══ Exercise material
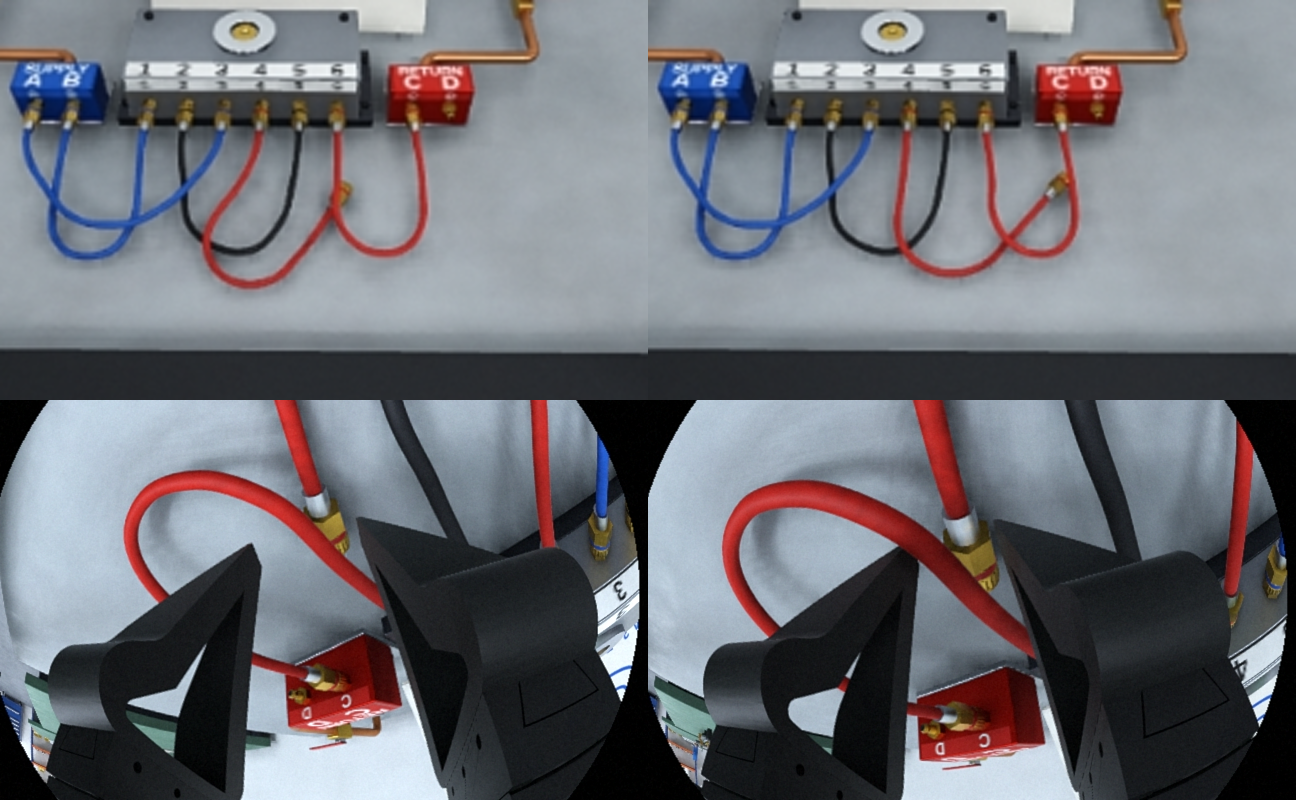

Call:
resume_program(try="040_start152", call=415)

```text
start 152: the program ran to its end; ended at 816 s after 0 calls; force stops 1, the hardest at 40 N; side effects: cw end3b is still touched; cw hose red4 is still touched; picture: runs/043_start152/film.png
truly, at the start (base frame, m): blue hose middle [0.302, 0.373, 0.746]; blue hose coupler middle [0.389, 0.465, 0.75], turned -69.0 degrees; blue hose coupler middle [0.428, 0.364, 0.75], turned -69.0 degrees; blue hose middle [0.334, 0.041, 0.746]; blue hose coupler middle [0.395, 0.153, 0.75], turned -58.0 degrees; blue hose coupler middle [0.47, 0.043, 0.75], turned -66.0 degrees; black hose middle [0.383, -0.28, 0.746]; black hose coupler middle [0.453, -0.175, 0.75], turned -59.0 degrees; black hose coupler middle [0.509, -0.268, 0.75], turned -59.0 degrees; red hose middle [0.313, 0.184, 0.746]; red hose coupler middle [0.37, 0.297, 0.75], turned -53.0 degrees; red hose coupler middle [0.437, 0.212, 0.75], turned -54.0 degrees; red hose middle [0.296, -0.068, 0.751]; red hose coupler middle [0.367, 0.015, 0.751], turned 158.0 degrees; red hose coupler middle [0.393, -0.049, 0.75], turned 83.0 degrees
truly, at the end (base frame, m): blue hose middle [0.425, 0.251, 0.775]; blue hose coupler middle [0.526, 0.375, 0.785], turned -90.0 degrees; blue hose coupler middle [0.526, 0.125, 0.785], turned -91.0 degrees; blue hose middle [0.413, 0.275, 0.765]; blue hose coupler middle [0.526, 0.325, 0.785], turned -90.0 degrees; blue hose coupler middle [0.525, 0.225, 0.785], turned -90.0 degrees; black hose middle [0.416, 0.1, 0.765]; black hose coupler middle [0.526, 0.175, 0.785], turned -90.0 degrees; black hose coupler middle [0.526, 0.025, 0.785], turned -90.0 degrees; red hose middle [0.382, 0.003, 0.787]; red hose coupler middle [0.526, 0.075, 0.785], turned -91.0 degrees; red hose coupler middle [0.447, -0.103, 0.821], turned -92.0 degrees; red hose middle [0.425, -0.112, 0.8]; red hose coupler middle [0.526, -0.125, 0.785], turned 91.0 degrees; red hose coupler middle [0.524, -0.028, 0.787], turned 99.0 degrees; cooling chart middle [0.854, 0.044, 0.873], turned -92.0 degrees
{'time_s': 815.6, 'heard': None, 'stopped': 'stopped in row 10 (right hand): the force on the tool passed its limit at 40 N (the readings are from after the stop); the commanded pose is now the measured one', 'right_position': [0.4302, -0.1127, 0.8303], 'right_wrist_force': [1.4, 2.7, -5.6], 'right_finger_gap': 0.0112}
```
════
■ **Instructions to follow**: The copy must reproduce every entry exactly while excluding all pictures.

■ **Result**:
Call:
resume_program(try="040_start152", call=415)

```text
start 152: the program ran to its end; ended at 816 s after 0 calls; force stops 1, the hardest at 40 N; side effects: cw end3b is still touched; cw hose red4 is still touched; picture: runs/043_start152/film.png
truly, at the start (base frame, m): blue hose middle [0.302, 0.373, 0.746]; blue hose coupler middle [0.389, 0.465, 0.75], turned -69.0 degrees; blue hose coupler middle [0.428, 0.364, 0.75], turned -69.0 degrees; blue hose middle [0.334, 0.041, 0.746]; blue hose coupler middle [0.395, 0.153, 0.75], turned -58.0 degrees; blue hose coupler middle [0.47, 0.043, 0.75], turned -66.0 degrees; black hose middle [0.383, -0.28, 0.746]; black hose coupler middle [0.453, -0.175, 0.75], turned -59.0 degrees; black hose coupler middle [0.509, -0.268, 0.75], turned -59.0 degrees; red hose middle [0.313, 0.184, 0.746]; red hose coupler middle [0.37, 0.297, 0.75], turned -53.0 degrees; red hose coupler middle [0.437, 0.212, 0.75], turned -54.0 degrees; red hose middle [0.296, -0.068, 0.751]; red hose coupler middle [0.367, 0.015, 0.751], turned 158.0 degrees; red hose coupler middle [0.393, -0.049, 0.75], turned 83.0 degrees
truly, at the end (base frame, m): blue hose middle [0.425, 0.251, 0.775]; blue hose coupler middle [0.526, 0.375, 0.785], turned -90.0 degrees; blue hose coupler middle [0.526, 0.125, 0.785], turned -91.0 degrees; blue hose middle [0.413, 0.275, 0.765]; blue hose coupler middle [0.526, 0.325, 0.785], turned -90.0 degrees; blue hose coupler middle [0.525, 0.225, 0.785], turned -90.0 degrees; black hose middle [0.416, 0.1, 0.765]; black hose coupler middle [0.526, 0.175, 0.785], turned -90.0 degrees; black hose coupler middle [0.526, 0.025, 0.785], turned -90.0 degrees; red hose middle [0.382, 0.003, 0.787]; red hose coupler middle [0.526, 0.075, 0.785], turned -91.0 degrees; red hose coupler middle [0.447, -0.103, 0.821], turned -92.0 degrees; red hose middle [0.425, -0.112, 0.8]; red hose coupler middle [0.526, -0.125, 0.785], turned 91.0 degrees; red hose coupler middle [0.524, -0.028, 0.787], turned 99.0 degrees; cooling chart middle [0.854, 0.044, 0.873], turned -92.0 degrees
{'time_s': 815.6, 'heard': None, 'stopped': 'stopped in row 10 (right hand): the force on the tool passed its limit at 40 N (the readings are from after the stop); the commanded pose is now the measured one', 'right_position': [0.4302, -0.1127, 0.8303], 'right_wrist_force': [1.4, 2.7, -5.6], 'right_finger_gap': 0.0112}
```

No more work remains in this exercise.